Notre rôle dans la création est de relier la matière à sa forme primordiale. Celui qui ne la rattache pas à sa forme primordiale est considéré comme un homme du désert car le désert est un endroit dénué de forme et qui ne peut perdurer dans le temps. Il est en dehors de de création car celle-ci, non pour le chaos, elle a été créée mais pour y résider. Lui donner un sens est cela la véritable signification du mot »résider ».
Cette forme nous devons y accéder. Elle n’est pas en nous, elle est en dehors de nous. L’homme comme notre monde, n’est que »chaos ». Nous ne sommes que mensonge. C’est pour cela que les anges voulaient brûler Moshé lorsque le créateur a voulu lui donner la Torah car en vérité la Torah n’est que vérité et un ange n’est que vérité. Il ne peut concevoir le mensonge, le faux. Il n’est que vérité. L’homme n’est que mensonge. Même si en vérité il a en lui la vérité divine, a priori il serait un assemblage du bien et du mal mais en vérité la moindre attirance au mensonge, au mal est en fait la révélation qu’il est entièrement »mensonge », entièrement »mal » car la vérité ne peut se révéler en étant imbriqué dans le »mal », dans le »mensonge ». Le bien ne peut se révéler que de quelque chose qui est en dehors de l’homme. Par une perception extérieure à sa conscience, il pourra ressentir la divinité qui est en lui. Par une extraction de son ego, il ressentira la réalité de son être.
Kora’h et sa communauté se sont rebellés contre Moshé. Quel était leur argument ? Un vêtement entièrement tissé de fils de tékhéleth est-il soumis au fil de tékhéleth au niveau des tsitsit ? Moshé répondit que malgré que le vêtement soit entièrement tissé de fils de Tékhéleth, il est soumis au fil de tsitsit de tékhéleth. Alors Kora’h s’est moqué de Moshé aux yeux de tous.
De même, il demande: « une maison remplie de livres de Torah, est-elle soumise à l’obligation de la Mézouza à chacune de ses portes ? » Et Moshé répondit aussi que l’obligation est toujours présente de mettre la Mézouza à chacune des portes de la maison. Alors encore une fois, Kora’h s’est moqué de la réponse de Moshé.

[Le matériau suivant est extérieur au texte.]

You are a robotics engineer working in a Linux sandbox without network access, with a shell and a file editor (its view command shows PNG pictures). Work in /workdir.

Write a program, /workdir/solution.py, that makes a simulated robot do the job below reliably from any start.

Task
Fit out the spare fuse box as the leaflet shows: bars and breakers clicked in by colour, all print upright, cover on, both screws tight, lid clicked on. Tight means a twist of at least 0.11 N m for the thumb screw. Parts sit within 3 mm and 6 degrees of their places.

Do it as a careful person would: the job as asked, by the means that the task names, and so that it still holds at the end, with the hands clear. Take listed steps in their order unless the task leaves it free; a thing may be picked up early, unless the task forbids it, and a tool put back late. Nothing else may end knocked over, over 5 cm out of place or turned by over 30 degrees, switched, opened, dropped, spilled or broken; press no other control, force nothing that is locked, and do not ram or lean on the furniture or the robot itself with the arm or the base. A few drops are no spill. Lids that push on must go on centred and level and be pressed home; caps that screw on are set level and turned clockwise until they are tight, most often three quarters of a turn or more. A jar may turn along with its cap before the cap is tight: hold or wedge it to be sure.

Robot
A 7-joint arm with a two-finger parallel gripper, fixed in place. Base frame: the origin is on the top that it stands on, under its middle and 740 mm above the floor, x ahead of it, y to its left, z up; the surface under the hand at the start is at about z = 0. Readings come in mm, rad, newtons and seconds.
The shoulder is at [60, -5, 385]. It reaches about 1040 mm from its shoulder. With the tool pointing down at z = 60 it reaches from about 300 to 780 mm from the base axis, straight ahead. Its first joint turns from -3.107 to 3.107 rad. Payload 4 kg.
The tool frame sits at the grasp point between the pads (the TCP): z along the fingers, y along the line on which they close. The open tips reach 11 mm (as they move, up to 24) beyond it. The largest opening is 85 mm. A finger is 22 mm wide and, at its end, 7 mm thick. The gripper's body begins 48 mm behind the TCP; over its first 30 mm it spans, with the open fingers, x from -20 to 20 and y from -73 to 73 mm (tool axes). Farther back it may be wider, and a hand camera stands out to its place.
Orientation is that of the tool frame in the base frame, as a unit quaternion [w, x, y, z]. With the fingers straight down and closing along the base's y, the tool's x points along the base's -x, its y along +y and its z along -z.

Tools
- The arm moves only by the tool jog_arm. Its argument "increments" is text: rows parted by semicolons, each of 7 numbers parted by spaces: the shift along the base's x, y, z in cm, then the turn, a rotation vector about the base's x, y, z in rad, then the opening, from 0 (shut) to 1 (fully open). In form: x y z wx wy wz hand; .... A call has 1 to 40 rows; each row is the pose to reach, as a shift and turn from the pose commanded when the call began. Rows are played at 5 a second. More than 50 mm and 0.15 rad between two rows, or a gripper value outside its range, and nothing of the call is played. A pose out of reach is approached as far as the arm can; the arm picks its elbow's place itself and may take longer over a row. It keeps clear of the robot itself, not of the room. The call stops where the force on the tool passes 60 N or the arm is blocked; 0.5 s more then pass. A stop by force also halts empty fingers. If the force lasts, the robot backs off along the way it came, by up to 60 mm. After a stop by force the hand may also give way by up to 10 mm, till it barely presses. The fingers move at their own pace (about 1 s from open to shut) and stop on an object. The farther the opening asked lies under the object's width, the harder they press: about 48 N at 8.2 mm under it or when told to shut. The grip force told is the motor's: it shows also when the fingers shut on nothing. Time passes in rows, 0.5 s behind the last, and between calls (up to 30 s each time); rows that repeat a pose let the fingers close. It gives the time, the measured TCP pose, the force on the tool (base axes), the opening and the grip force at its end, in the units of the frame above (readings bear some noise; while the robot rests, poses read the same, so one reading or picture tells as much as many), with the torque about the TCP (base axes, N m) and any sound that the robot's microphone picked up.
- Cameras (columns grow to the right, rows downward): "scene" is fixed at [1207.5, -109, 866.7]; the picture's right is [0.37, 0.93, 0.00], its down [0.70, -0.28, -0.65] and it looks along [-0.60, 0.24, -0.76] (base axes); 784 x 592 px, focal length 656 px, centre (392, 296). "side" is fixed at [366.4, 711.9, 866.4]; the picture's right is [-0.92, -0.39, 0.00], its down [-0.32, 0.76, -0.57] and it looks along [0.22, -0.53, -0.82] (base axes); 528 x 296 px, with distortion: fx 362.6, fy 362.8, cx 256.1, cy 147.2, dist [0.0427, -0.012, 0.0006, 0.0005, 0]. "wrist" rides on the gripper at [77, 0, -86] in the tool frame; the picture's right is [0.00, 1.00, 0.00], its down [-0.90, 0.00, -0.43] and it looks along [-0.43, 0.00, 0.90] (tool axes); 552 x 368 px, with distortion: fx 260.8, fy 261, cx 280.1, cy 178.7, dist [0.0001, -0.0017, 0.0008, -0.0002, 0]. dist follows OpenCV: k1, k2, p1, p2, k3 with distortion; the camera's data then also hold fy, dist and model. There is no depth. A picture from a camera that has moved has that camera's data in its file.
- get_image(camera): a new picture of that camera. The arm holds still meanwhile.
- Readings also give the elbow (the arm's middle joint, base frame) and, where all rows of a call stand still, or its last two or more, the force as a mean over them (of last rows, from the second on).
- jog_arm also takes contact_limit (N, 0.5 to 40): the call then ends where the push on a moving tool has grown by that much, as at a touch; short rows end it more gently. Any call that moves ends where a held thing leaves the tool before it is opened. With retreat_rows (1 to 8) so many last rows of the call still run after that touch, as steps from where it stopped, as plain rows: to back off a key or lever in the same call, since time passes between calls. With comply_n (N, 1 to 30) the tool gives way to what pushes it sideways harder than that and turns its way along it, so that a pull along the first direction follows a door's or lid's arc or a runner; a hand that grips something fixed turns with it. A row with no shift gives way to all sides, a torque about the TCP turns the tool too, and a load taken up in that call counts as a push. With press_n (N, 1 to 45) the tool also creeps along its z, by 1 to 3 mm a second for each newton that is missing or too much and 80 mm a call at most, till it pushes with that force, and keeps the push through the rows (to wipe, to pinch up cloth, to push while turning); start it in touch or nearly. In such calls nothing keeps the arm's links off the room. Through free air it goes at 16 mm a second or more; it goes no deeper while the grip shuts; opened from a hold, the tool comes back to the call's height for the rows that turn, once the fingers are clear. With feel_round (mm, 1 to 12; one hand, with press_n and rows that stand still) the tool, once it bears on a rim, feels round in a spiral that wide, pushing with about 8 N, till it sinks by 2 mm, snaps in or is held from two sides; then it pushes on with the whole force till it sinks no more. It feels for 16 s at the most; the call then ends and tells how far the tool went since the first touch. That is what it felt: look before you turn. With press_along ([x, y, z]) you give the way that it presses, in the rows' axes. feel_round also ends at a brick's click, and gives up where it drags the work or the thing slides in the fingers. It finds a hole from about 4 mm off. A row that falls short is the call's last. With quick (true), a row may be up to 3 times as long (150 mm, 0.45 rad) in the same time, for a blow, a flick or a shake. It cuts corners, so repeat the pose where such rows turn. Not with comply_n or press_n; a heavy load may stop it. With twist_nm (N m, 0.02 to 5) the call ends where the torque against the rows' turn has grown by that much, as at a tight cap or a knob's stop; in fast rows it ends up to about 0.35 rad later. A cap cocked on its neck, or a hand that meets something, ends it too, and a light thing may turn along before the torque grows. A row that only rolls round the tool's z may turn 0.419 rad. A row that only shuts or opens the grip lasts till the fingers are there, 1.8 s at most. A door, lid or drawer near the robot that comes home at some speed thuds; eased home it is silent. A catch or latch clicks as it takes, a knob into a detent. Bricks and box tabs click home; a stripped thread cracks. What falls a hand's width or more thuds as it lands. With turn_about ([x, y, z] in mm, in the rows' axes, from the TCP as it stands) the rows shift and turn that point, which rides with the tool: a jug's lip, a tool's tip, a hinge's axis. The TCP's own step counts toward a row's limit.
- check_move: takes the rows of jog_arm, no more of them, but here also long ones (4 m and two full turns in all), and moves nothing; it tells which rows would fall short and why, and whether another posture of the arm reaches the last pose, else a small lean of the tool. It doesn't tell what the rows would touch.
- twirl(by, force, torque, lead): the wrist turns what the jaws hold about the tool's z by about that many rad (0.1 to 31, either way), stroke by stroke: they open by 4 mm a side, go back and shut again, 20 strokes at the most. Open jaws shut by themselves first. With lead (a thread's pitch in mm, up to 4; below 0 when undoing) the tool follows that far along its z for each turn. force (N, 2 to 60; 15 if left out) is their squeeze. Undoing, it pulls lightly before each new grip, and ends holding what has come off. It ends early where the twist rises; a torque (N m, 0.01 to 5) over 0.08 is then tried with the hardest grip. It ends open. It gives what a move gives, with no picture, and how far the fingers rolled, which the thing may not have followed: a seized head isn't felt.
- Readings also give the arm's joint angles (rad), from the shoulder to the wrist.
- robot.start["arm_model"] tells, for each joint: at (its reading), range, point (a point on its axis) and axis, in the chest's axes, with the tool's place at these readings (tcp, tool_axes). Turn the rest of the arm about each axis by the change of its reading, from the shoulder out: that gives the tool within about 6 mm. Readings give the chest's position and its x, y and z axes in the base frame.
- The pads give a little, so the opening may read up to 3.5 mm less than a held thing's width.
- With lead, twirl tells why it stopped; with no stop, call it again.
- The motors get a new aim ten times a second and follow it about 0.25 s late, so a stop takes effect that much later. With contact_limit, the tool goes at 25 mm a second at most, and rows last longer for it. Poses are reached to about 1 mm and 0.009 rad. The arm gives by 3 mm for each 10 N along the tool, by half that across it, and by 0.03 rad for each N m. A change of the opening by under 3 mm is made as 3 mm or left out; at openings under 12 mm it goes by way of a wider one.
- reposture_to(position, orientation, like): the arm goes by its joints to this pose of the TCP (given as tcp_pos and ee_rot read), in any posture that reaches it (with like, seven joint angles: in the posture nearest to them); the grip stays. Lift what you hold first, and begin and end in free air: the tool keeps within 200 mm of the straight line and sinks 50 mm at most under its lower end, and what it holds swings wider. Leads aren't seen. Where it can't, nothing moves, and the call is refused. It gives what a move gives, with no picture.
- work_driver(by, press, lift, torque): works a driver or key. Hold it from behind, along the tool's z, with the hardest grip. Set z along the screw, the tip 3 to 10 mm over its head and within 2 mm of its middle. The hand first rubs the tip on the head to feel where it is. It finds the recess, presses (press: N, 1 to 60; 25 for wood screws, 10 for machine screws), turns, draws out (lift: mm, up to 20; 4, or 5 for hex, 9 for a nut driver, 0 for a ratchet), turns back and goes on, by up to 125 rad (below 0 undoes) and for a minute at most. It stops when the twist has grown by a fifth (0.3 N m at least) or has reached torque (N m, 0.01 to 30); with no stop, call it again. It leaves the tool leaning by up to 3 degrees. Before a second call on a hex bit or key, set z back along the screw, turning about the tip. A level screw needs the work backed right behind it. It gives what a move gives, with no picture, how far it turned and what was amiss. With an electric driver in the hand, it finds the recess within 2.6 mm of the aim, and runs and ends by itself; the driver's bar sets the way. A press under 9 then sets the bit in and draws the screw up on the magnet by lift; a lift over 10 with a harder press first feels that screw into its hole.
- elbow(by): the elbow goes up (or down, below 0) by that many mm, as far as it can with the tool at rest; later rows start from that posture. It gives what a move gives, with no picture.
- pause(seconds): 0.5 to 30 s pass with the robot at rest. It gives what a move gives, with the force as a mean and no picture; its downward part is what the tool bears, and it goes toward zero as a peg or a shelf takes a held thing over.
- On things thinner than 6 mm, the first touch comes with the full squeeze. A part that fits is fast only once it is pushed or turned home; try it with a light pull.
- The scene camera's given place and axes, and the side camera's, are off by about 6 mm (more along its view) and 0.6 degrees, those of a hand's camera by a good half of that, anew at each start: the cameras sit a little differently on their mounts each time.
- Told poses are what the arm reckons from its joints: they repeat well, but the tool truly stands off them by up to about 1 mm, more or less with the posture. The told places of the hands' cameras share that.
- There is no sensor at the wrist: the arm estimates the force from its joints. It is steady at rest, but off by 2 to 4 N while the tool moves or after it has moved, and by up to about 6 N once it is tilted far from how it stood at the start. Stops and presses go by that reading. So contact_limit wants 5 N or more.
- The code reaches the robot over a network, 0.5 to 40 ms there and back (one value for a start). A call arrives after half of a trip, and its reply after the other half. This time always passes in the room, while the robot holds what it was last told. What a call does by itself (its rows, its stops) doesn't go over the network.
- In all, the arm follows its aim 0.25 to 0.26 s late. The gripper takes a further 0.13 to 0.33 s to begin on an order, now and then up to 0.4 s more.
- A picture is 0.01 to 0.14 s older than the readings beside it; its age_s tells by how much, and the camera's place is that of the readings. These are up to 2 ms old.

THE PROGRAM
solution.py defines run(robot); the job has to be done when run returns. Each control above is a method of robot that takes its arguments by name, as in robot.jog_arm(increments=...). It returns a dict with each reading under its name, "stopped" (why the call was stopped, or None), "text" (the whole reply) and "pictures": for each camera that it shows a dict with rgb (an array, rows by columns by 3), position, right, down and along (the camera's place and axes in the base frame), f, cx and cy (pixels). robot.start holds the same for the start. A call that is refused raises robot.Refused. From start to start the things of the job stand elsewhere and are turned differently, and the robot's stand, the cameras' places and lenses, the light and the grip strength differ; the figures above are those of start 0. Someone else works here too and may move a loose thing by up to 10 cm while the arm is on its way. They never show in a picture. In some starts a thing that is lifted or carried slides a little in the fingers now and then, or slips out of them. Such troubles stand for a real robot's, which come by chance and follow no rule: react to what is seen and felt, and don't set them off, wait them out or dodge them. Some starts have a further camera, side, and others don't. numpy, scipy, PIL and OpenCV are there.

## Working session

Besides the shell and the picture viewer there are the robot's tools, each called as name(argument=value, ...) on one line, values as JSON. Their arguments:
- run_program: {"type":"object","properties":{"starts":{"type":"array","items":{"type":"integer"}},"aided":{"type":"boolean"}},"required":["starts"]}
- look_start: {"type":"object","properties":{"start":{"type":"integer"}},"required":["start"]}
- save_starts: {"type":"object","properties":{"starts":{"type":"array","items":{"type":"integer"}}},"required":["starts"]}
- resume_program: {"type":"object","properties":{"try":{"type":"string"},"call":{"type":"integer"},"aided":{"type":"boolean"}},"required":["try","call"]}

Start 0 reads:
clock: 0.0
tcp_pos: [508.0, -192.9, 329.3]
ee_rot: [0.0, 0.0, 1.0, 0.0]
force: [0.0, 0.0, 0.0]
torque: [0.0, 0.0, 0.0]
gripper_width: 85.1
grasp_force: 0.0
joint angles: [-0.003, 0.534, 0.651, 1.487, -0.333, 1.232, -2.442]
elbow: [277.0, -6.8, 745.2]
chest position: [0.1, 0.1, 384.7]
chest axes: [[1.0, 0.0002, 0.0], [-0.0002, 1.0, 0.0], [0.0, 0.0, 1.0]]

Concrètement Kora’h veut prouver à Moshé que puisque toute la communauté d’Israël est sainte et a reçue elle-aussi la Torah et son message divin, donc elle est capable d’elle-même de s’unir à son Créateur. Pourquoi Moshé devrait-il leur imposer son emprise ?
Kora’h pensait que par lui seul, il pouvait atteindre le bien qui est en lui. Mais cela est impossible. Car le »mal » ne peut se transformer en »bien ». Pour que le bien apparaisse en l’homme, il faut qu’il vienne de l’extérieur de lui. Moshé étant ce transpondeur qui pourra insuffler le bien dans le peuple d’Israël lorsque celui-ci se sera épuré de l’ego qui est la matérialisation du mensonge et du »mal ». Mais en aucun cas, l’ego peut se transformer en »bien ». C’est l’erreur qu’a faite Kora’h. Penser que le bien pouvait se matérialiser tout en étant lui-même le »mal ». Celui qui comme Kora’h, pense qu’il peut atteindre la réalité de son être tout en cultivant son ego, ne mérite pas non pas de vivre mais d’être créé. Il mérite d’être avalé par la bouche de la terre.
Le fait de ressentir que rien ne peut venir de moi est le début de l’annulation de l’ego. Se raccrocher à une aide extérieur, à son maître est le signe que l’ego commence à disparaître et par cela, le bien pourra de facto s’épancher en nous.